Medical Image Analysis | 2013
Gemma Piella; Mathieu De Craene; Constantine Butakoff; Vicente Grau; Cheng Yao; Shahrum Nedjati-Gilani; Graeme P. Penney; Alejandro F. Frangi
This paper presents a new registration framework for quantifying myocardial motion and strain from the combination of multiple 3D ultrasound (US) sequences. The originality of our approach lies in the estimation of the transformation directly from the input multiple views rather than from a single view or a reconstructed compounded sequence. This allows us to exploit all spatiotemporal information available in the input views avoiding occlusions and image fusion errors that could lead to some inconsistencies in the motion quantification result. We propose a multiview diffeomorphic registration strategy that enforces smoothness and consistency in the spatiotemporal domain by modeling the 4D velocity field continuously in space and time.

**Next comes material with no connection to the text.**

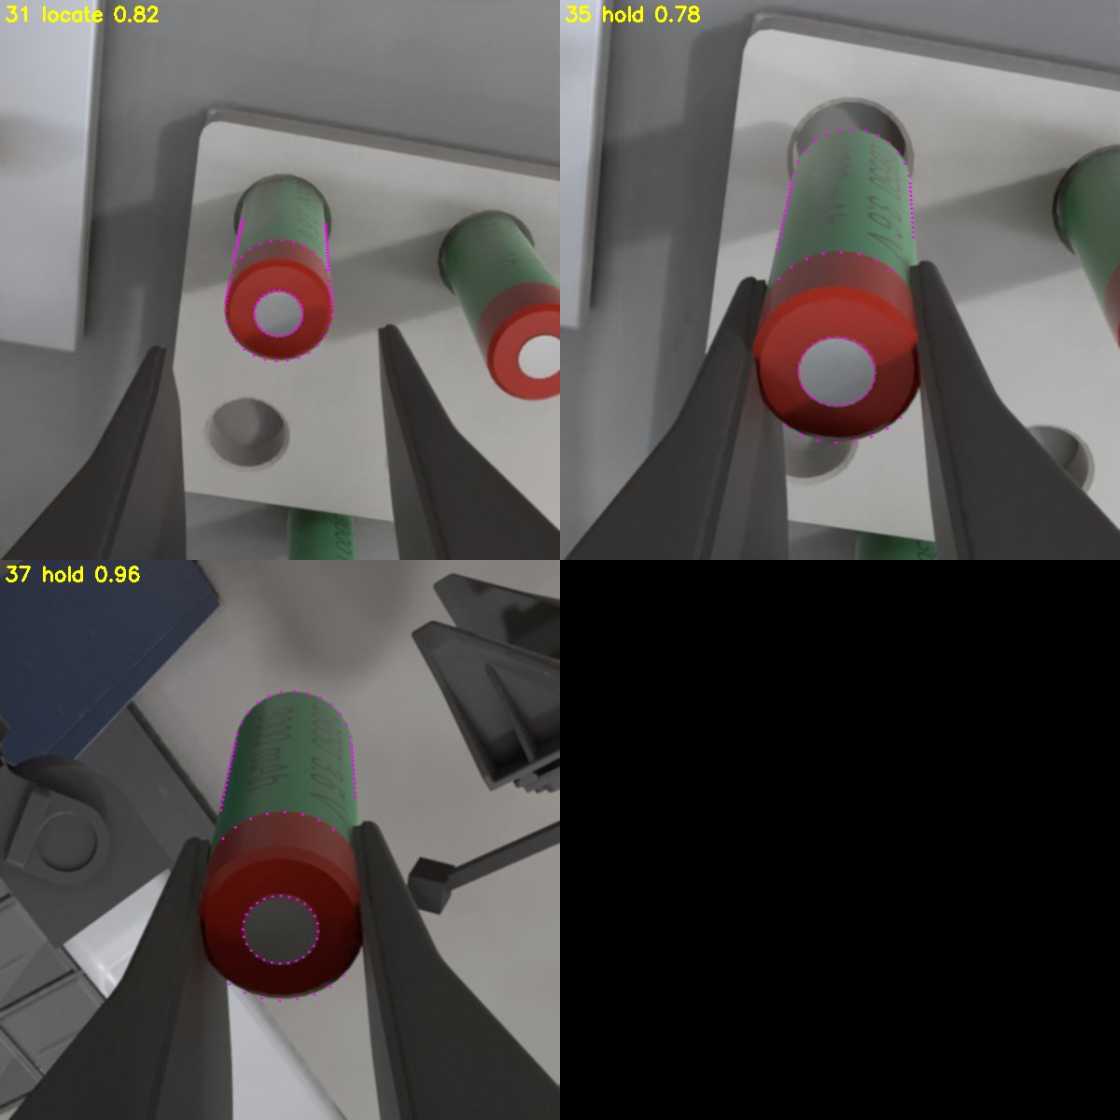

This 4D continuous representation considers 3D US sequences as a whole, therefore allowing to robustly cope with variations in heart rate resulting in different number of images acquired per cardiac cycle for different views. This contributes to the robustness gained by solving for a single transformation from all input sequences. The similarity metric takes into account the physics of US images and uses a weighting scheme to balance the contribution of the different views. It includes a comparison both between consecutive images and between a reference and each of the following images. The strain tensor is computed locally using the spatial derivatives of the reconstructed displacement fields. Registration and strain accuracy were evaluated on synthetic 3D US sequences with known ground truth. Experiments were also conducted on multiview 3D datasets of 8 volunteers and 1 patient treated by cardiac resynchronization therapy. Strain curves obtained from our multiview approach were compared to the single-view case, as well as with other multiview approaches. For healthy cases, the inclusion of several views improved the consistency of the strain curves and reduced the number of segments where a non-physiological strain pattern was observed. For the patient, the improvement (pacing ON vs. OFF) in synchrony of regional strain correlated with clinician blind assessment and could be seen more clearly when using the multiview approach.